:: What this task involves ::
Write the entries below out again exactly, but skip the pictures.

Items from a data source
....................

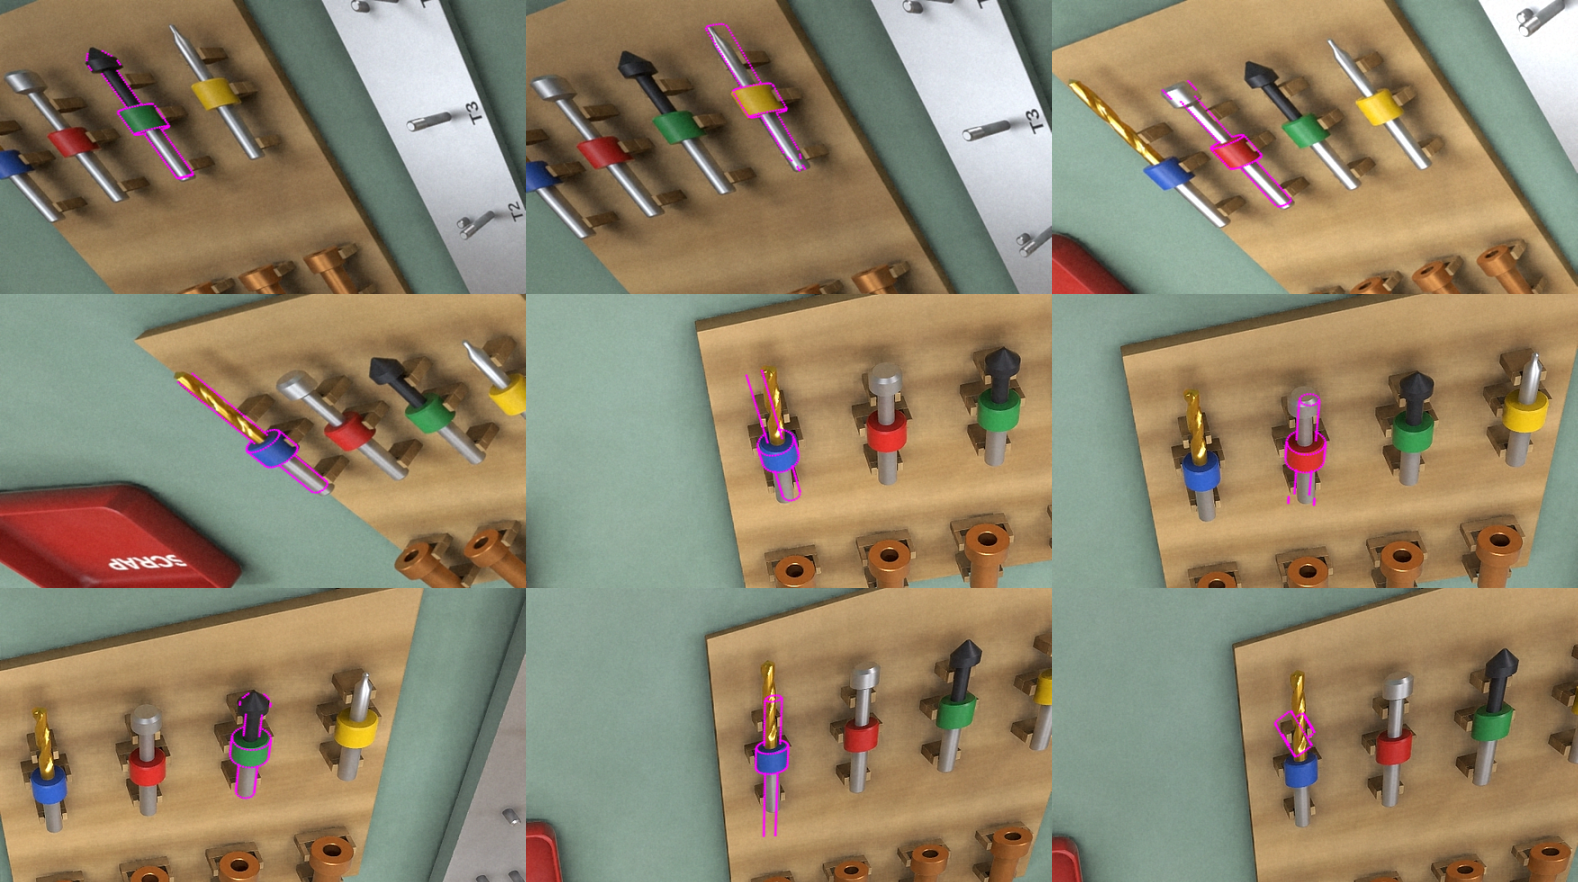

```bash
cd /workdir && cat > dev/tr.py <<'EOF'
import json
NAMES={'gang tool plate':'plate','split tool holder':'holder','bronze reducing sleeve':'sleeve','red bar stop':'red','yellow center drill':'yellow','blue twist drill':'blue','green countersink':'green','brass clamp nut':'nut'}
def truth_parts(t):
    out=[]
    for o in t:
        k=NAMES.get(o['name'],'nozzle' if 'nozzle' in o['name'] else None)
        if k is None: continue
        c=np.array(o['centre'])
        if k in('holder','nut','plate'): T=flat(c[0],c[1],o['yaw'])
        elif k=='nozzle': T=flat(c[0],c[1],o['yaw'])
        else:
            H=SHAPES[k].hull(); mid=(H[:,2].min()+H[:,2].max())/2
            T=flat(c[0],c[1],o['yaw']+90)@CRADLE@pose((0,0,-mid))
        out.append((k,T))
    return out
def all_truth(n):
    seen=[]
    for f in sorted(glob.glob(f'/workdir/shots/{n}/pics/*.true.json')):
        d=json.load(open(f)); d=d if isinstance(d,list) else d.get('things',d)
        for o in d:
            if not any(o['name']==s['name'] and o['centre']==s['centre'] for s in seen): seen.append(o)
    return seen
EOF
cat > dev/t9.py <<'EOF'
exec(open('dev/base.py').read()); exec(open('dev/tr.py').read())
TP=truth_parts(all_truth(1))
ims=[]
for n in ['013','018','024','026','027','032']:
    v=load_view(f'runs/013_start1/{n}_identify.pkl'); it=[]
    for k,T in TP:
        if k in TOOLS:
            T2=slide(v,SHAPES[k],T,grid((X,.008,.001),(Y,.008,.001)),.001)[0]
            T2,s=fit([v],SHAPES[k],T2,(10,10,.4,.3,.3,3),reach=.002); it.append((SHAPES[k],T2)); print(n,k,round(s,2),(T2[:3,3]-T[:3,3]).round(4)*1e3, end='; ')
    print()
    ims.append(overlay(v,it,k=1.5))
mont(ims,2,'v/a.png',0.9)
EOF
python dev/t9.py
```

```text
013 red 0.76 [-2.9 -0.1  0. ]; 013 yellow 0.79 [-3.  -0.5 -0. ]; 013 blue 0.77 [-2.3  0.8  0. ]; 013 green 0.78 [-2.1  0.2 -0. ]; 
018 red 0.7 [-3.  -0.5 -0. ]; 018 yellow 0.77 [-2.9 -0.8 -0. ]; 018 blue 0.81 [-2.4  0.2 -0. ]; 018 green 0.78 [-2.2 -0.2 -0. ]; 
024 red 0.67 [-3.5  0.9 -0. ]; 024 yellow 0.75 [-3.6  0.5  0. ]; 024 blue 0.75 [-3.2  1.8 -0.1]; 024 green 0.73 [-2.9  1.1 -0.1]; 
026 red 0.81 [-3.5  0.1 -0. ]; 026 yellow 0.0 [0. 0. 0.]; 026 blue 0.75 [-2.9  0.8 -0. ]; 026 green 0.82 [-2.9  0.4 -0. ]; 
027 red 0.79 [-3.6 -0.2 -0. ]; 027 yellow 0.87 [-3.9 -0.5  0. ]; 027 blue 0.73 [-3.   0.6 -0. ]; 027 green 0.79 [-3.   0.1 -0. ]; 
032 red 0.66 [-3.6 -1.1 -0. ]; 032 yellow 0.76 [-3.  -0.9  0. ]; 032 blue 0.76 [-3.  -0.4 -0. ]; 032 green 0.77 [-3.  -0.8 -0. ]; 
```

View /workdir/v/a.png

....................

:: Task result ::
```bash
cd /workdir && cat > dev/tr.py <<'EOF'
import json
NAMES={'gang tool plate':'plate','split tool holder':'holder','bronze reducing sleeve':'sleeve','red bar stop':'red','yellow center drill':'yellow','blue twist drill':'blue','green countersink':'green','brass clamp nut':'nut'}
def truth_parts(t):
    out=[]
    for o in t:
        k=NAMES.get(o['name'],'nozzle' if 'nozzle' in o['name'] else None)
        if k is None: continue
        c=np.array(o['centre'])
        if k in('holder','nut','plate'): T=flat(c[0],c[1],o['yaw'])
        elif k=='nozzle': T=flat(c[0],c[1],o['yaw'])
        else:
            H=SHAPES[k].hull(); mid=(H[:,2].min()+H[:,2].max())/2
            T=flat(c[0],c[1],o['yaw']+90)@CRADLE@pose((0,0,-mid))
        out.append((k,T))
    return out
def all_truth(n):
    seen=[]
    for f in sorted(glob.glob(f'/workdir/shots/{n}/pics/*.true.json')):
        d=json.load(open(f)); d=d if isinstance(d,list) else d.get('things',d)
        for o in d:
            if not any(o['name']==s['name'] and o['centre']==s['centre'] for s in seen): seen.append(o)
    return seen
EOF
cat > dev/t9.py <<'EOF'
exec(open('dev/base.py').read()); exec(open('dev/tr.py').read())
TP=truth_parts(all_truth(1))
ims=[]
for n in ['013','018','024','026','027','032']:
    v=load_view(f'runs/013_start1/{n}_identify.pkl'); it=[]
    for k,T in TP:
        if k in TOOLS:
            T2=slide(v,SHAPES[k],T,grid((X,.008,.001),(Y,.008,.001)),.001)[0]
            T2,s=fit([v],SHAPES[k],T2,(10,10,.4,.3,.3,3),reach=.002); it.append((SHAPES[k],T2)); print(n,k,round(s,2),(T2[:3,3]-T[:3,3]).round(4)*1e3, end='; ')
    print()
    ims.append(overlay(v,it,k=1.5))
mont(ims,2,'v/a.png',0.9)
EOF
python dev/t9.py
```

```text
013 red 0.76 [-2.9 -0.1  0. ]; 013 yellow 0.79 [-3.  -0.5 -0. ]; 013 blue 0.77 [-2.3  0.8  0. ]; 013 green 0.78 [-2.1  0.2 -0. ]; 
018 red 0.7 [-3.  -0.5 -0. ]; 018 yellow 0.77 [-2.9 -0.8 -0. ]; 018 blue 0.81 [-2.4  0.2 -0. ]; 018 green 0.78 [-2.2 -0.2 -0. ]; 
024 red 0.67 [-3.5  0.9 -0. ]; 024 yellow 0.75 [-3.6  0.5  0. ]; 024 blue 0.75 [-3.2  1.8 -0.1]; 024 green 0.73 [-2.9  1.1 -0.1]; 
026 red 0.81 [-3.5  0.1 -0. ]; 026 yellow 0.0 [0. 0. 0.]; 026 blue 0.75 [-2.9  0.8 -0. ]; 026 green 0.82 [-2.9  0.4 -0. ]; 
027 red 0.79 [-3.6 -0.2 -0. ]; 027 yellow 0.87 [-3.9 -0.5  0. ]; 027 blue 0.73 [-3.   0.6 -0. ]; 027 green 0.79 [-3.   0.1 -0. ]; 
032 red 0.66 [-3.6 -1.1 -0. ]; 032 yellow 0.76 [-3.  -0.9  0. ]; 032 blue 0.76 [-3.  -0.4 -0. ]; 032 green 0.77 [-3.  -0.8 -0. ]; 
```

View /workdir/v/a.png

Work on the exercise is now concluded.